Some people in the Texas Forest Service, along with local structural career and volunteer firefighters, recognized the problem and developed two wildland and W/UI fire training academies. One is held each spring in Lufkin and the other has become an annual event in Bastrop, not far from Austin, and is called the Capital Area Regional Wildfire Academy and W/UI Conference. It is the focus of this column.

About The Texas Forest Service

The Texas Forest Service (TFS) has been helping to prevent the loss of lives, property and the environment since 1925. The TFS is a state agency and a member of the Texas A&M University system. The agency provides statewide fire suppression and fire prevention/mitigation programs and assists when other natural or human-caused disasters occur. It is a progressive agency and is one of the nation's leaders in the fight against wildland and W/UI fires.

The TFS has about 350 personnel, of which some 150 work in fire suppression and prevention assignments. TFS personnel work closely with the rural and volunteer fire departments. Wildland fires burn an average of 1 million acres each year in Texas. The Rural Fire Defense Section of the TFS administers a new program, "Industrial Helping Hands," that will directly aid volunteer departments by providing firefighting equipment donated by local industry. As of November 1999, more than $6 million worth of fire equipment had been donated. A new W/UI fire prevention program developed by the TFS was recently unveiled. The program, "Living on the Edge," utilizes a high-tech, multi-media traveling display.

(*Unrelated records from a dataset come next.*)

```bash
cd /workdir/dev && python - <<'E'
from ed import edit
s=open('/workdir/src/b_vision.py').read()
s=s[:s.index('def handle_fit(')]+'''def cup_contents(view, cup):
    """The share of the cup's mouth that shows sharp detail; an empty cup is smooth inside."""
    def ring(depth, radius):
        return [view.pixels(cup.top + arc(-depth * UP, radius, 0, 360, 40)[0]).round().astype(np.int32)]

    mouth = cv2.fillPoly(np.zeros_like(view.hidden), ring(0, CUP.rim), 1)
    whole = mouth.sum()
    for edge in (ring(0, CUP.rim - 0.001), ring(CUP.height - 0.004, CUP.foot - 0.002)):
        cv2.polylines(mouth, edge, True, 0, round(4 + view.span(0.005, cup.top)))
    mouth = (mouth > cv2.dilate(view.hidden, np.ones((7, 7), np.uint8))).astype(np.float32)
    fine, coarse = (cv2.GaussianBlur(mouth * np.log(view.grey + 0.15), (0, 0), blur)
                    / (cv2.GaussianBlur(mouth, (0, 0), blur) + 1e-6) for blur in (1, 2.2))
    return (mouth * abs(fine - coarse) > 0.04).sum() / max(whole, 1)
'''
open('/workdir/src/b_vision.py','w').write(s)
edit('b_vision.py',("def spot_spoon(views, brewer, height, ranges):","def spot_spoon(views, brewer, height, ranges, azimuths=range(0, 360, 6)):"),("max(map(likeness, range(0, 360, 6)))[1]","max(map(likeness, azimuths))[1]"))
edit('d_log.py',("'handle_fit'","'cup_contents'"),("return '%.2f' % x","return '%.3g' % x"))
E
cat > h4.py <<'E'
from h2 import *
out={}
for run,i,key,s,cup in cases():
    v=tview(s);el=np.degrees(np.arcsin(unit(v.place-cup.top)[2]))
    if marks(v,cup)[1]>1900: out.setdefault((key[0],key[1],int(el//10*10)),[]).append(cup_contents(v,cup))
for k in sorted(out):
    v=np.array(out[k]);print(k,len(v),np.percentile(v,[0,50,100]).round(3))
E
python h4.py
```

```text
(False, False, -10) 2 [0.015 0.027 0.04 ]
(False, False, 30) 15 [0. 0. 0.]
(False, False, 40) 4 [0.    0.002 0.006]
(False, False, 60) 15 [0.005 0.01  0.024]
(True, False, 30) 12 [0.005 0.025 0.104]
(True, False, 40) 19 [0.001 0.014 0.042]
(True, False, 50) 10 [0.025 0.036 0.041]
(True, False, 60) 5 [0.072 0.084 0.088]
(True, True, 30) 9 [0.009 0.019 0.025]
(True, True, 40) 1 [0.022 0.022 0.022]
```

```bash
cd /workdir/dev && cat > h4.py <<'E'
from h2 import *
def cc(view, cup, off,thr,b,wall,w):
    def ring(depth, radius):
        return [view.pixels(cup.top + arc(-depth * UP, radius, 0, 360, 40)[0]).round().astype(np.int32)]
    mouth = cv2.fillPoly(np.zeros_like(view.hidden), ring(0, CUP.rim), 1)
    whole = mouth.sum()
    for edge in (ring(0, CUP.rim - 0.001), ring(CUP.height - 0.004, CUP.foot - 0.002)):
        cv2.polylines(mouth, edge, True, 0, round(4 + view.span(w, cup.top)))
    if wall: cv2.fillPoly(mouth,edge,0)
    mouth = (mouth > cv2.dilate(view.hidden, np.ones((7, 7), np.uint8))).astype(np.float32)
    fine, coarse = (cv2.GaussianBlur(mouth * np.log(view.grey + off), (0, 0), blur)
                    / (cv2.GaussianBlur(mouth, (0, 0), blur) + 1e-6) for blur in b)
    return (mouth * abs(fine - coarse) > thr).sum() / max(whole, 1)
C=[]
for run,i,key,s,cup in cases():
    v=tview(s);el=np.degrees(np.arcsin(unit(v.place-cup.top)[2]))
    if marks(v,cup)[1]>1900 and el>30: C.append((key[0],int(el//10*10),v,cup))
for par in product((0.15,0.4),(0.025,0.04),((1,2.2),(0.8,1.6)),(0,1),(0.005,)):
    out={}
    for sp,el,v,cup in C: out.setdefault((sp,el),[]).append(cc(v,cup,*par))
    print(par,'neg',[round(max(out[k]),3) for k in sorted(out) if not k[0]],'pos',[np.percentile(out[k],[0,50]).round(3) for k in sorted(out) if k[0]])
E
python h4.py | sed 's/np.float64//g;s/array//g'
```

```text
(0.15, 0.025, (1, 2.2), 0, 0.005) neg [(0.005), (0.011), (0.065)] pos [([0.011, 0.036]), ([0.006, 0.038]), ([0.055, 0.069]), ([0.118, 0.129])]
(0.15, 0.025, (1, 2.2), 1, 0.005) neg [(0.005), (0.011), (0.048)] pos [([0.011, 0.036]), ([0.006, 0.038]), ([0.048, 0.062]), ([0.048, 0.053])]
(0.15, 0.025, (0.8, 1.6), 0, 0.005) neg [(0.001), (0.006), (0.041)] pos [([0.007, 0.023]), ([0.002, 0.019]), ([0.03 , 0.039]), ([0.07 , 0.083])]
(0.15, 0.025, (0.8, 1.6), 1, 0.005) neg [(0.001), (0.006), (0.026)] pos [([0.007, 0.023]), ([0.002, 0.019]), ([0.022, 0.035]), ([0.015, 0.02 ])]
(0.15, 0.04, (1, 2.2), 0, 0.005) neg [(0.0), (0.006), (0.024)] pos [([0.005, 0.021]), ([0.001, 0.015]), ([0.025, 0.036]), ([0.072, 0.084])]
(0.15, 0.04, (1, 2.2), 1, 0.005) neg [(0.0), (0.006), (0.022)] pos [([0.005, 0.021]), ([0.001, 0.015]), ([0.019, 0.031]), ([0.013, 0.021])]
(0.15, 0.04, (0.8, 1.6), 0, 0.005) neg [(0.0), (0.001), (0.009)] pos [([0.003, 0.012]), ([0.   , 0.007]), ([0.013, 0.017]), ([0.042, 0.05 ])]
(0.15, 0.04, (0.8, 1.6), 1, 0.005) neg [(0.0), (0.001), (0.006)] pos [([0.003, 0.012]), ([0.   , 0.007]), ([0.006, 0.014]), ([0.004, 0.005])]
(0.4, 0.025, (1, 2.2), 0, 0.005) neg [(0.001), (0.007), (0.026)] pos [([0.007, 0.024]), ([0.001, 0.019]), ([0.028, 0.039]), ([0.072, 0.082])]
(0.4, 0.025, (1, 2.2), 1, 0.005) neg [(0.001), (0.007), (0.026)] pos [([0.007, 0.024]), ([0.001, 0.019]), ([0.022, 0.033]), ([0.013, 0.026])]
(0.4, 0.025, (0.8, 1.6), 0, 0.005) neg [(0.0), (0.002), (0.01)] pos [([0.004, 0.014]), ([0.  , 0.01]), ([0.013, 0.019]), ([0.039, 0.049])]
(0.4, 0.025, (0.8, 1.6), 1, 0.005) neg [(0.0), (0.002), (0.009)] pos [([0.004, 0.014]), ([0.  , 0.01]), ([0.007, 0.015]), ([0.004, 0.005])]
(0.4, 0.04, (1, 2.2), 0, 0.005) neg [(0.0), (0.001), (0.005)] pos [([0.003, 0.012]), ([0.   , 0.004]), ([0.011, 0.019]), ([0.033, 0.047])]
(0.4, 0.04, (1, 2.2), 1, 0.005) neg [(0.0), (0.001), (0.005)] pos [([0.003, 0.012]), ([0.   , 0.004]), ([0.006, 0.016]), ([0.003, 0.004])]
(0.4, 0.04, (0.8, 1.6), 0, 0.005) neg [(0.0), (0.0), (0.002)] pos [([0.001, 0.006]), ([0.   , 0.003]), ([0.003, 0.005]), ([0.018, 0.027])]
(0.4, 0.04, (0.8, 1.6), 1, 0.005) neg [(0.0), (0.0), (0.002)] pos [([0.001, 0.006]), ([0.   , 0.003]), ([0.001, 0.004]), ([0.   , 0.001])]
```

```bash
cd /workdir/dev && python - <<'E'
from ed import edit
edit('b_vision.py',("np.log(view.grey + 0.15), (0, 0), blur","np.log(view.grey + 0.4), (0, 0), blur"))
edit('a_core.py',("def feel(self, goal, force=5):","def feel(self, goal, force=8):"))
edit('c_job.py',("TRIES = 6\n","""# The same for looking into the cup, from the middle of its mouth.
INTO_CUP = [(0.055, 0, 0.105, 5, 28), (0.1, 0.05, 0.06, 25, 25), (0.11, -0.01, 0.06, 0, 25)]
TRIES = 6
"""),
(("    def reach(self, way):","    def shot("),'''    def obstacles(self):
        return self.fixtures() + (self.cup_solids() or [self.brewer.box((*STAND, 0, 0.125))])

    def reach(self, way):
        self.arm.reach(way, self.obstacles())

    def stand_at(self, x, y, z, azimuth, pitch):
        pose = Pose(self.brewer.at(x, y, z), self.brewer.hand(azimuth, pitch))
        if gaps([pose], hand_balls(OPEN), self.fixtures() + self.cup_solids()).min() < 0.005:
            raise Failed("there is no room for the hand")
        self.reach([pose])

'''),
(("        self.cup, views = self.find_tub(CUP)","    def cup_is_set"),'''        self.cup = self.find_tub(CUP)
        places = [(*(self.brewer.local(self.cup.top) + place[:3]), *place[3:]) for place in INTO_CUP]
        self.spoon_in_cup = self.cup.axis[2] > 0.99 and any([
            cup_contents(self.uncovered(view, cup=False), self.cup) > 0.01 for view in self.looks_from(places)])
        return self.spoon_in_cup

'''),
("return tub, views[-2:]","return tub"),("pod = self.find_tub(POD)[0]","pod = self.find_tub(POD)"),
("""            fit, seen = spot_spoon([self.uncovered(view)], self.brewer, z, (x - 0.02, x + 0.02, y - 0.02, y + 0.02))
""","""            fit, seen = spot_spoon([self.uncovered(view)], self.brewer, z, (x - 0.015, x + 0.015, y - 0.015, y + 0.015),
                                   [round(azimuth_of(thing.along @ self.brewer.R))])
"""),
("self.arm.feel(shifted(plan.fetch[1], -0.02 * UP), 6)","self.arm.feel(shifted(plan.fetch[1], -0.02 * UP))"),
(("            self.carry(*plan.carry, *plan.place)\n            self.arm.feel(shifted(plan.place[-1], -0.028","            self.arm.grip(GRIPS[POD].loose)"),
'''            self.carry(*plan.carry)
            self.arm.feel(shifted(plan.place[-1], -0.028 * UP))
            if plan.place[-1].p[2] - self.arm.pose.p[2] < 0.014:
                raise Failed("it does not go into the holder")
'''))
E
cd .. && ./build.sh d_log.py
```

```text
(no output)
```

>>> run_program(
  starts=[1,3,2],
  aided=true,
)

Capital Area Wildfire Academy

Kari Gray, a TFS W/UI specialist in Bastrop, is coordinator of the Capital Area Regional Wildfire Academy and successfully orchestrated the first academy in October 1998. Her staff of TFS employees, including Regional Fire Coordinator and Instructor Rich Gray, and a number of the area's volunteer fire department members ably assisted her. The second annual academy was held Oct. 19-31, 1999 and a Wildland/Urban Interface Conference was added and convened Oct. 29-31.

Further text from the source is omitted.